腰椎分離症、症状の有無

腰椎分離症、症状の有無

腰痛を起こす原因疾患の一つに、腰椎分離症があります。
腰椎の後部(椎弓)の、上・下関節突起の間が分離した状態になり、その不安定さから症状を引き起こす可能性のある疾患です

この分離が起こる部位は、もともと構造的に弱いところなのですが、骨が未だ成長段階である青少年期に、激しいスポーツをすることなどで起こる、一種の疲労骨折だとされています。

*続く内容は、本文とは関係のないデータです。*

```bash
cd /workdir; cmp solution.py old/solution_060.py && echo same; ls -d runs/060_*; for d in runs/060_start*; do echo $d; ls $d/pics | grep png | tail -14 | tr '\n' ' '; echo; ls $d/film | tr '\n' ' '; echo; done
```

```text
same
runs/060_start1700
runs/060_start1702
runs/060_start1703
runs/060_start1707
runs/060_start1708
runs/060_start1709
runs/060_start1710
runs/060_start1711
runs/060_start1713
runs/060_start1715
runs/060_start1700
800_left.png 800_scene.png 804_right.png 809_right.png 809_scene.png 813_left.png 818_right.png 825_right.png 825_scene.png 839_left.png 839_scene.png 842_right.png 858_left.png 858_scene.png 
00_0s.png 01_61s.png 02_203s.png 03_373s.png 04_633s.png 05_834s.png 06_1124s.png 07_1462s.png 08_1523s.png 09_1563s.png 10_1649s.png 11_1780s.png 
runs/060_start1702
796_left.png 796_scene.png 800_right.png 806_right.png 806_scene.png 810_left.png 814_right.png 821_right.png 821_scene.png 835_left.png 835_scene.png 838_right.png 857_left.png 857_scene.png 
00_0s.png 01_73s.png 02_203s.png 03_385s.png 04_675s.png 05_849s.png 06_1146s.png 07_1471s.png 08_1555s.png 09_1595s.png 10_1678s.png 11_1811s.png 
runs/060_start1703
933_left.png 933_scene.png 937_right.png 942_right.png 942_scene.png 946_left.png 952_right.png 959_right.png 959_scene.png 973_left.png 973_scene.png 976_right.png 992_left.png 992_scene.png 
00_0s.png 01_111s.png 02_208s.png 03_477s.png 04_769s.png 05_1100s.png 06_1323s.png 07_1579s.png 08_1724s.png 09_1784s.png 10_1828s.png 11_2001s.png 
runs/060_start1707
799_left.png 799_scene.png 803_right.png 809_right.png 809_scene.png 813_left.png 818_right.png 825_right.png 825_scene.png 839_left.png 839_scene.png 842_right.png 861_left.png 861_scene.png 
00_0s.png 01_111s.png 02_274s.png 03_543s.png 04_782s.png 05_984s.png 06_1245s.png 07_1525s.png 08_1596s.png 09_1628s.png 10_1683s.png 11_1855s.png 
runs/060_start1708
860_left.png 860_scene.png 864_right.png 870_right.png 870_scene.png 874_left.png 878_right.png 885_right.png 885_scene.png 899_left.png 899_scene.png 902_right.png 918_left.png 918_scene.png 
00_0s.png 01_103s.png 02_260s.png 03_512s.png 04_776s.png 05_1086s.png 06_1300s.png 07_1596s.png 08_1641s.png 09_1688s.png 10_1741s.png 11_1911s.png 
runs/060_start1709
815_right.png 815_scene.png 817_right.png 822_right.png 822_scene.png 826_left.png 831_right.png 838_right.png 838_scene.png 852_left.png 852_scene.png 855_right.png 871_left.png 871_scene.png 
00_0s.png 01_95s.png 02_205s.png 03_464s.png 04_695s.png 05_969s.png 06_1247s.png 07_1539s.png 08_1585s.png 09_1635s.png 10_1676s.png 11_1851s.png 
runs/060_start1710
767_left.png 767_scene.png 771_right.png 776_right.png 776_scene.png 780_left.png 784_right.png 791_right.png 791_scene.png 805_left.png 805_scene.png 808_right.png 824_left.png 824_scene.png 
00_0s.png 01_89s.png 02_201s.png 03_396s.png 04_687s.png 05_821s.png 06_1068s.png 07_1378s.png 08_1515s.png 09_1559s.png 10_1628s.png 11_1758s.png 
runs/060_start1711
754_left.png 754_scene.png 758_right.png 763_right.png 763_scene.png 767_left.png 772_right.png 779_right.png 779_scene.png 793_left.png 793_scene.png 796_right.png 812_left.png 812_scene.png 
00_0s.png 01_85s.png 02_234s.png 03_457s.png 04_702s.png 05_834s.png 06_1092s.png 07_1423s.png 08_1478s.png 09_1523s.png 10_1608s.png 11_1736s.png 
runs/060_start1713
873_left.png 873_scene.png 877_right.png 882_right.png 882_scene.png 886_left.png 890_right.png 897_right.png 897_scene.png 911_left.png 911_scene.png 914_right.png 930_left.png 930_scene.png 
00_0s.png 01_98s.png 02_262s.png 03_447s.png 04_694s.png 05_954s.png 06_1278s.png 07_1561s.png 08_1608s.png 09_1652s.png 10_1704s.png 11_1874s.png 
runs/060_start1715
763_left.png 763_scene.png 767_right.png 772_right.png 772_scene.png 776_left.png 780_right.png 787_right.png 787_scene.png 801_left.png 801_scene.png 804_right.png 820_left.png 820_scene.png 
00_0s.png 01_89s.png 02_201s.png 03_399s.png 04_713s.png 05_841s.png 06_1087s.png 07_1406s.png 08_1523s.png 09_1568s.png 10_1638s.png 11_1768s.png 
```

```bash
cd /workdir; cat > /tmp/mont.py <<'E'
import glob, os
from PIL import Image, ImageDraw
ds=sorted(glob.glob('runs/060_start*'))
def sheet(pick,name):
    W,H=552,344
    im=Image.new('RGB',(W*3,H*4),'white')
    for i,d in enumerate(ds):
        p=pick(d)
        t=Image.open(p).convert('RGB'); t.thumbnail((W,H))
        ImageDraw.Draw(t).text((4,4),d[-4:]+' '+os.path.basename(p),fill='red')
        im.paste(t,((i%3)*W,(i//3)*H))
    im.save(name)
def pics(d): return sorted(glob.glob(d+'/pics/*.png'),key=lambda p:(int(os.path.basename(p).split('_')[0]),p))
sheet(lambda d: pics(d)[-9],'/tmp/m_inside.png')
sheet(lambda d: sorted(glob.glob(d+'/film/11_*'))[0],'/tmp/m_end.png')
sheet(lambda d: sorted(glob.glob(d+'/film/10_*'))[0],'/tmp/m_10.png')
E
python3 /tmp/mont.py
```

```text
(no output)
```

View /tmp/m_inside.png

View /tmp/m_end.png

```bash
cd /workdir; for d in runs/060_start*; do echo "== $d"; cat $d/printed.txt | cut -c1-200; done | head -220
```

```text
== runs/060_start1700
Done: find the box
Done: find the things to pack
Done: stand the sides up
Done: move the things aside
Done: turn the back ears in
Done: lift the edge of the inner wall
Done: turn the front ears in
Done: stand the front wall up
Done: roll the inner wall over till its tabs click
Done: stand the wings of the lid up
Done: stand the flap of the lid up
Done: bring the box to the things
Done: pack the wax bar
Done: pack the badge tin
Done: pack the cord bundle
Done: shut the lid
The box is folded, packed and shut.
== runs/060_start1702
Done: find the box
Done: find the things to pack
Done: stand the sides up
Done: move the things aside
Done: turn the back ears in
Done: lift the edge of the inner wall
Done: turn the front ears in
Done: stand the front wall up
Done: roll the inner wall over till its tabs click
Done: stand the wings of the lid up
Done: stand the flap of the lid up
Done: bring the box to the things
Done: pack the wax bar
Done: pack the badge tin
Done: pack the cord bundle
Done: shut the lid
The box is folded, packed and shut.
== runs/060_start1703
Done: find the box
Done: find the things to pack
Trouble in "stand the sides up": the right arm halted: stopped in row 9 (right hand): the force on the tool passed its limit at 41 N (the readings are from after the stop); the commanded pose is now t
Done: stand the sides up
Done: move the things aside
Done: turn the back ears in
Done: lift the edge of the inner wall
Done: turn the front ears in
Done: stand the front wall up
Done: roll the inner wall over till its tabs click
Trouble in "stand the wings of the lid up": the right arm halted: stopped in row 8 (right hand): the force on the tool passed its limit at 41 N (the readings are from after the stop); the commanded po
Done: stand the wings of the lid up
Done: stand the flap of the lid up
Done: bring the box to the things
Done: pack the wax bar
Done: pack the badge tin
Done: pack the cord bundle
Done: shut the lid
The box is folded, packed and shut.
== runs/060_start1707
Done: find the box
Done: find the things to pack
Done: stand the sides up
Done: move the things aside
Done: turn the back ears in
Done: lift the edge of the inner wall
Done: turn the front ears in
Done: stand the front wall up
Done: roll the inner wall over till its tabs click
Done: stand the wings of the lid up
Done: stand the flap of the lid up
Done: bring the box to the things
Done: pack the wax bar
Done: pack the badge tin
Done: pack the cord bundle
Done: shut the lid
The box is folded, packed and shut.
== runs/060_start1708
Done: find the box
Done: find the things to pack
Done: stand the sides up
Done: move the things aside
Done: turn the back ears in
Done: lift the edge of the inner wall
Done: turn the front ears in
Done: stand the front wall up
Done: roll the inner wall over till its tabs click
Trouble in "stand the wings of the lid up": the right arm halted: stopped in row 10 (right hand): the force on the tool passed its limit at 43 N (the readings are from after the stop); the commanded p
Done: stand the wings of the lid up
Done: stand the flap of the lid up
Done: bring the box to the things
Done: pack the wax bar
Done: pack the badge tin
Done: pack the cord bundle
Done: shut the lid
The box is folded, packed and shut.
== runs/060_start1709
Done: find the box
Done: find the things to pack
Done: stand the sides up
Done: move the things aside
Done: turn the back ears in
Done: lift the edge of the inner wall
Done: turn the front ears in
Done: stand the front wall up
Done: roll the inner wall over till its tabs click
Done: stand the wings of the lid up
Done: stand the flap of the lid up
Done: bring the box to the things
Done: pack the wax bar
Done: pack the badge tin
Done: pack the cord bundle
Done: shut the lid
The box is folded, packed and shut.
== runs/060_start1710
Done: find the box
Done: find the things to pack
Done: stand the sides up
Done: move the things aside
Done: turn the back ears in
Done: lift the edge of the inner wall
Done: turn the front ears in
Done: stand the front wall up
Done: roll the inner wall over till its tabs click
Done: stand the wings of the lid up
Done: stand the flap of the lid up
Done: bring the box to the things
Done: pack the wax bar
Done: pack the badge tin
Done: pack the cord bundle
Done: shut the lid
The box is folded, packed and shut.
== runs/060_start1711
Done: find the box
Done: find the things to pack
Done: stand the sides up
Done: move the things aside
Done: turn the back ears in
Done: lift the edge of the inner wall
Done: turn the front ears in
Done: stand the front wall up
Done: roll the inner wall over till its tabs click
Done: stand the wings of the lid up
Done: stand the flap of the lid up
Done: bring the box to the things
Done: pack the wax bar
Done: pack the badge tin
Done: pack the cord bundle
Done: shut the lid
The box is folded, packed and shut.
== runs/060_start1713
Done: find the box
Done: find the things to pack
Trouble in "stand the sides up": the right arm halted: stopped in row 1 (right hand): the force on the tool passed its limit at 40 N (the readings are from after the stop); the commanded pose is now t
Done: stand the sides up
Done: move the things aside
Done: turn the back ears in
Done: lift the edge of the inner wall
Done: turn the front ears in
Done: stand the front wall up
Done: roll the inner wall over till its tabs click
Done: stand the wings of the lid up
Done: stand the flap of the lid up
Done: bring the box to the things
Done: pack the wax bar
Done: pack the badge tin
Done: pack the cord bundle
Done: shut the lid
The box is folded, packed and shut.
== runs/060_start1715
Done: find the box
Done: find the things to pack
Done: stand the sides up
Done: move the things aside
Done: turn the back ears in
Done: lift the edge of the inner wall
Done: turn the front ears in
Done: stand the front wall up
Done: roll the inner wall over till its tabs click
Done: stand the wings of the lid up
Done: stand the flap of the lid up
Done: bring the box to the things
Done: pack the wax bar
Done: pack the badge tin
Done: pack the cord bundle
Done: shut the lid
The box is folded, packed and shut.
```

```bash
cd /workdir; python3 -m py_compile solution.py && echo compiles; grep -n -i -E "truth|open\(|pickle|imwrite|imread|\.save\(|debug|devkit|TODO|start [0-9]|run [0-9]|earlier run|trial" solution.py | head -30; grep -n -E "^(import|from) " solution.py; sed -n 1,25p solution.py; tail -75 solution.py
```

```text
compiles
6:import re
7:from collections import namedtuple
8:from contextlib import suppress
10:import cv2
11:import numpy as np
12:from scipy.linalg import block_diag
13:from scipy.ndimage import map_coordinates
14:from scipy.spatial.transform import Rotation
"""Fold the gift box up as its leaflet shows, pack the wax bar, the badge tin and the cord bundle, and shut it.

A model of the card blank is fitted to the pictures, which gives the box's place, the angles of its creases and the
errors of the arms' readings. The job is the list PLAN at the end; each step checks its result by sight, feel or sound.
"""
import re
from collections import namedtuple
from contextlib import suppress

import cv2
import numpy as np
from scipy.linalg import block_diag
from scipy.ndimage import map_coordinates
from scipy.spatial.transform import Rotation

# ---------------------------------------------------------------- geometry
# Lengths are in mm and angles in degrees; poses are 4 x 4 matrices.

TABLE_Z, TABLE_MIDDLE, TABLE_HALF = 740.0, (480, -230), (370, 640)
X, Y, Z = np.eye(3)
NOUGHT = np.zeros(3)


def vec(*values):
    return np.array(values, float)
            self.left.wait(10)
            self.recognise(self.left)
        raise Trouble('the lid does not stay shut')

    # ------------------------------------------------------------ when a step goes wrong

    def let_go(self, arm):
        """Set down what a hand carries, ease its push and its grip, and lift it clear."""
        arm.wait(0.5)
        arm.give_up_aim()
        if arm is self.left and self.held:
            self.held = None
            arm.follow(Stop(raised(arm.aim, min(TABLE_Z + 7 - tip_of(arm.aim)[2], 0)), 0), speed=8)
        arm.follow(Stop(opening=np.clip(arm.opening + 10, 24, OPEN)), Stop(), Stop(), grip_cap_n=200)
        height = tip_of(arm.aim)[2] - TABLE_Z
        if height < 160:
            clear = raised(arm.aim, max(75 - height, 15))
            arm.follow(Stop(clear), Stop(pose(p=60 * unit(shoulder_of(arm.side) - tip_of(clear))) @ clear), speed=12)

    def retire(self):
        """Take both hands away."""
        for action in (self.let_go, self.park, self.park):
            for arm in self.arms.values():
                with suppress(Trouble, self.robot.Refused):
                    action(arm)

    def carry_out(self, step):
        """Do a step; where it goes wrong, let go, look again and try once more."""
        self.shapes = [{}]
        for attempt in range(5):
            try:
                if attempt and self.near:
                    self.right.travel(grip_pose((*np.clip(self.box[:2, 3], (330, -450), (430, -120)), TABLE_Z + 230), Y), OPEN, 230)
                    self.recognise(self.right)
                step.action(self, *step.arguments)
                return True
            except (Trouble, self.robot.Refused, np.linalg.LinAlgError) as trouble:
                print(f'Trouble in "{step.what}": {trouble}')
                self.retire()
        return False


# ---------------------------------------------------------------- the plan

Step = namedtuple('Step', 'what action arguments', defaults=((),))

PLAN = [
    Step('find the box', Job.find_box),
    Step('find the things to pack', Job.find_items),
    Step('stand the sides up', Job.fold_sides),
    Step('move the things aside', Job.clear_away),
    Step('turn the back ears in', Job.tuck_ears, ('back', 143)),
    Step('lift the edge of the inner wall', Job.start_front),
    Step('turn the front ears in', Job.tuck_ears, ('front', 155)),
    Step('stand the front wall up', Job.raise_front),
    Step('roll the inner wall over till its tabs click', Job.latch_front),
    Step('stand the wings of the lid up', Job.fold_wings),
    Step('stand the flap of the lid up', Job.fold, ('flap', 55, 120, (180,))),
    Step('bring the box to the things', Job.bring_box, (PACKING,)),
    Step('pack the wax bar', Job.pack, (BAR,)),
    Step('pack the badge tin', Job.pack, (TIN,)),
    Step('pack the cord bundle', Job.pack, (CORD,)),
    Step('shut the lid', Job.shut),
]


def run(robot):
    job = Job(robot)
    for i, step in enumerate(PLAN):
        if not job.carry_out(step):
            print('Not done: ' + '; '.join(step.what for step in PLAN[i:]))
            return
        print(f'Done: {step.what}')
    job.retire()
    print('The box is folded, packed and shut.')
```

腰椎分離症の人は意外と多く、大人にも多くみられます。大人の分離は疲労骨折後の偽関節と近似している状態だとされています。
残念ながら、20代以降では分離部の自然治癒は望めないといっていいようです。

大人の分離は、何かの理由でレントゲン写真を撮った時に、分離をたまたま発見したという状況が多く、分離による症状はなかったことが考えられます。
症状がない方には、骨折や偽関節の為の治療はしません。

大人の分離症では、無症状の人が多いのですが、分離部でのすべりが起こりやすくなります。
すべった腰椎によって、神経の通り道である脊柱管が狭くなり、腰や下肢のしびれや運動麻痺などを起こす事があります。

また、もともと弱い部位が分離しているため分離部の脆弱性は否めず、加齢によって変性している椎間板へのストレスが強くなり、ヘルニアを起こしやすくなるとの見解もあります。

子供の場合は治療方針が異なります。
腰痛が生じて間もない急性期であれば、殆どの場合で保存治療による骨癒合が期待できます。
少なくとも半年はスポーツを制限し、競技への本格参加は禁止し、硬性コルセットをきちんと装着するように指導します。

分離症はスポーツを活発におこなっている子供に生じやすく、スポーツ好きの子供に半年もの安静を強いることは、子供であるだけになかなか受け入れがたいものがあると思われます。

親やスポーツ指導者が、この少年時代にしかできない保存治療であることや、放置した場合のデメリットを説明して納得して貰わなくてはなりません。
長い治療期間中には、心理面に配慮した医師の診療と、親やスポーツ指導者も子供に対する心理的ケアが必要になります。

大人になっても分離が残った場合は、症状がなければ特に治療の必要はありませんが、
分離部由来の腰痛が続いて生活に支障がある場合、年齢を重ねてすべり症や脊柱管狭窄症を発症した場合には治療が必要になります。

疼痛に対しては薬物療法やブロック療法を用いますが、それらの効果がなければ手術も考慮されます。

手術は分離部の固定術が一般的ですが、脊柱管狭窄症の症状が現れている場合には、椎弓切除術+脊椎固定術が必要になる事があります。